Excerpts from Jim Conrad's
Naturalist Newsletter

from the December 14, 2018 Newsletter with notes from a camping trip into Chiapas, the southermost state of MÉXICO
PEARL ANTHURIUM

Last October 3rd when I was camping near Palenque Ruins in Chiapas, at the woods edge a vine dangled from branches of a tall tree, as seen below:

Pearl Anthurium, ANTHURIUM SCANDANS

The dangling cluster of waxy looking, pea-sized items at the image's right is what had caught my eye. Searching along the stem for other such clusters I found none, but in the above picture you can see several slender spikelike things issuing from the stem's leaf axils. One of them is shown close-up below:

Pearl Anthurium, ANTHURIUM SCANDANS, spike

Seeing that, I knew we had an aroid, a member of the big, mostly tropical Arum Family, the Araceae. If you know North America's famous spring wildflower Jack-in-the-Pulpit, in the above picture you'll recognize the white colored Jack, though his "pulpit," or spathe, instead of mostly folding around and over him, directs back toward the stem. So, what kind of aroid is this?

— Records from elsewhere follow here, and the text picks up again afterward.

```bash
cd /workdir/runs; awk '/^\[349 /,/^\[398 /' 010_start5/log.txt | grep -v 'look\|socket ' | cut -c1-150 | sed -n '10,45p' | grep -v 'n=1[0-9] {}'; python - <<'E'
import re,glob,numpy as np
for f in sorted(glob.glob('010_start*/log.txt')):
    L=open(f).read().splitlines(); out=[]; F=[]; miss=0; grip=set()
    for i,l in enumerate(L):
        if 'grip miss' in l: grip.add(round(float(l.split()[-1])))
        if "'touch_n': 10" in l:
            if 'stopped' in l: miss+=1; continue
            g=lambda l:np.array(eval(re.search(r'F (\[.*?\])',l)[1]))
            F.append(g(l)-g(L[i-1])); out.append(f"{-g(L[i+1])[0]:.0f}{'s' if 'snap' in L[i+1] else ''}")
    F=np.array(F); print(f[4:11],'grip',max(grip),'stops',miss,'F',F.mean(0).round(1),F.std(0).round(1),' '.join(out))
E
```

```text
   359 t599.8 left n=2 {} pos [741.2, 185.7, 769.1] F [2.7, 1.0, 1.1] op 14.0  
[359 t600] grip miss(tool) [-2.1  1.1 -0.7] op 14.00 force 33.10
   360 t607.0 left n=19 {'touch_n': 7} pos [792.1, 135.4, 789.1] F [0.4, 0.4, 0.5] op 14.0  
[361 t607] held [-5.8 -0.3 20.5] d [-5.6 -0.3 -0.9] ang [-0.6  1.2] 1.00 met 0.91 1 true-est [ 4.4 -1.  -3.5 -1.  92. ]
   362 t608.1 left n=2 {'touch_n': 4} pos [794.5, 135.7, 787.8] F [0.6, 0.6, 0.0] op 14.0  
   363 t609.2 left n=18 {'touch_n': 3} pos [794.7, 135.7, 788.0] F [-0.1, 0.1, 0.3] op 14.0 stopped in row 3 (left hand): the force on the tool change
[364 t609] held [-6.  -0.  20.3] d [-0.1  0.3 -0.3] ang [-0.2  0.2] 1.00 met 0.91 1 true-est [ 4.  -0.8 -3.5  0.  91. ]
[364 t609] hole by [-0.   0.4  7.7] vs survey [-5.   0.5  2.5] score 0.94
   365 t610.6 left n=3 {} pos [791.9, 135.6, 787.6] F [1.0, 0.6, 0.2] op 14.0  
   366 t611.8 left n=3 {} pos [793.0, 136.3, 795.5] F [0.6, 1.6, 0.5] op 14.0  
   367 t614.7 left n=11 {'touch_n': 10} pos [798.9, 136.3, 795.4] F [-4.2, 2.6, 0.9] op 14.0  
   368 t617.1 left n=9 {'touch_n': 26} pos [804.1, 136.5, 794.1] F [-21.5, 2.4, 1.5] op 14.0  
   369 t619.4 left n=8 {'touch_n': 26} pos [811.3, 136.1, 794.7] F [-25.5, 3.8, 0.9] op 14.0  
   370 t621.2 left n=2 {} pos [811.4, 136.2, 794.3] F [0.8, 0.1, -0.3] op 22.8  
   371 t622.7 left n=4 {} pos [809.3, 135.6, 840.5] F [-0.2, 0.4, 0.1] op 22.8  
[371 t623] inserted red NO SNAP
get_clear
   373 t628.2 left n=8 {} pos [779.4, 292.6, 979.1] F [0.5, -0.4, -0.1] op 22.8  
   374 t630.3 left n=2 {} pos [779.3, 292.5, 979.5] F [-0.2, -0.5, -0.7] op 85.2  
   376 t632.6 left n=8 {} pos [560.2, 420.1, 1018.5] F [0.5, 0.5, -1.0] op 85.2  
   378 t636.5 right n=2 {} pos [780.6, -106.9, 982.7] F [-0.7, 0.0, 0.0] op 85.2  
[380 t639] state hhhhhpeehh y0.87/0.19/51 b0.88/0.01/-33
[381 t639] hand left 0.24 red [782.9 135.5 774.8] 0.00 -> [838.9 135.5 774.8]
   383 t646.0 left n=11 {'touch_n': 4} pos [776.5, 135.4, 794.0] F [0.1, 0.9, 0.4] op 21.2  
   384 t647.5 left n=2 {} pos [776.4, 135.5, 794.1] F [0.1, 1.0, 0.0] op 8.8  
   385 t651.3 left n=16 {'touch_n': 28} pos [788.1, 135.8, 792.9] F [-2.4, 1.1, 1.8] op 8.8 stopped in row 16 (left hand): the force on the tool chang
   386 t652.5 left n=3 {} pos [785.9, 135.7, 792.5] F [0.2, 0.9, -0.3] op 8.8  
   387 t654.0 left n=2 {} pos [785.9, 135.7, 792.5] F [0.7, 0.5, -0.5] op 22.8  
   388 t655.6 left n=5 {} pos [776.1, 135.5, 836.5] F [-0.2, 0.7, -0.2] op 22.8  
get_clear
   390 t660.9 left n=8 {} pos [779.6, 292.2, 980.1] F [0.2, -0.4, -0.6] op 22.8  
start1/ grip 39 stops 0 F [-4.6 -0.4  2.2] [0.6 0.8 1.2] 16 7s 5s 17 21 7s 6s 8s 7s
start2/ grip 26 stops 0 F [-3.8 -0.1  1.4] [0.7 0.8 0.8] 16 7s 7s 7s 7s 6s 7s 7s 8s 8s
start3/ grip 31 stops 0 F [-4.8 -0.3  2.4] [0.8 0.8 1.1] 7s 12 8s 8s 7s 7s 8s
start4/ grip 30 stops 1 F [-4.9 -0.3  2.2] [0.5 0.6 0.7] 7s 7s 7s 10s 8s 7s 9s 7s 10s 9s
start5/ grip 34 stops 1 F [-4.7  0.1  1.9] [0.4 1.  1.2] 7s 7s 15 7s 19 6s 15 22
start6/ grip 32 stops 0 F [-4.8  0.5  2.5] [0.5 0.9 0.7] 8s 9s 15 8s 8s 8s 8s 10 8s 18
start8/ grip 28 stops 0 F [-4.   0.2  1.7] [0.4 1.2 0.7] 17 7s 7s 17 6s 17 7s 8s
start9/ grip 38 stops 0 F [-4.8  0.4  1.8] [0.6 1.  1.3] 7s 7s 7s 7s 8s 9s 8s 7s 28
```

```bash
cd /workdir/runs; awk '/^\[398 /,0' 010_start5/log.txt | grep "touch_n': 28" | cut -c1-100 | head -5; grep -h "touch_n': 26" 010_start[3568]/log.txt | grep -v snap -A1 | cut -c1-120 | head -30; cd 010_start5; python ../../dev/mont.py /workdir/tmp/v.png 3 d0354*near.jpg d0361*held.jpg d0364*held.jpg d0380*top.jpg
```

Mostly by noting that the leaves did not issue milky sap when torn at the edges, that the venation was netted, and that the spathe was backward-pointing, it became clear that this was a member of the big genus Anthurium. Our plant shares some features with another big aroid genus, Philodendron, except that the veins in philodendron species parallel one another, any secondary veins not curving to meet one another, while in Anthurium they do, and so are "netted."

Knowing that we had an Anthurium producing clusters of pearly fruits, it was easy to determine that we had ANTHURIUM SCANDANS, distributed from Mexico south to Venezuela in northern South America. Two subspecies are recognized, and ours is the typical one, Anthurium scandens ssp. scandens. One English name it goes by is Pearl Anthurium. Its clusters of white fruits are pretty enough to cause the species to be planted in tropical gardens.

Last week we profiled the Mistletoe Cactus that at this same time was issuing white, pea-sized, waxy-looking fruits similar to these, though those fruits appeared at the ends of dangling stems. I wonder whether these two unrelated species might have undergone convergent evolution? Maybe at first they each independently evolved small, white fruits because for certain fruit-eating, seed dispersing animals such fruits are easy to see and easy to eat. Over time, both species may have further evolved their fruits to the same pea-size dimension, helping one another teach their commonly held fruit-eaters that these pea-sized white fruits were good. Just a guess, but probably a good one.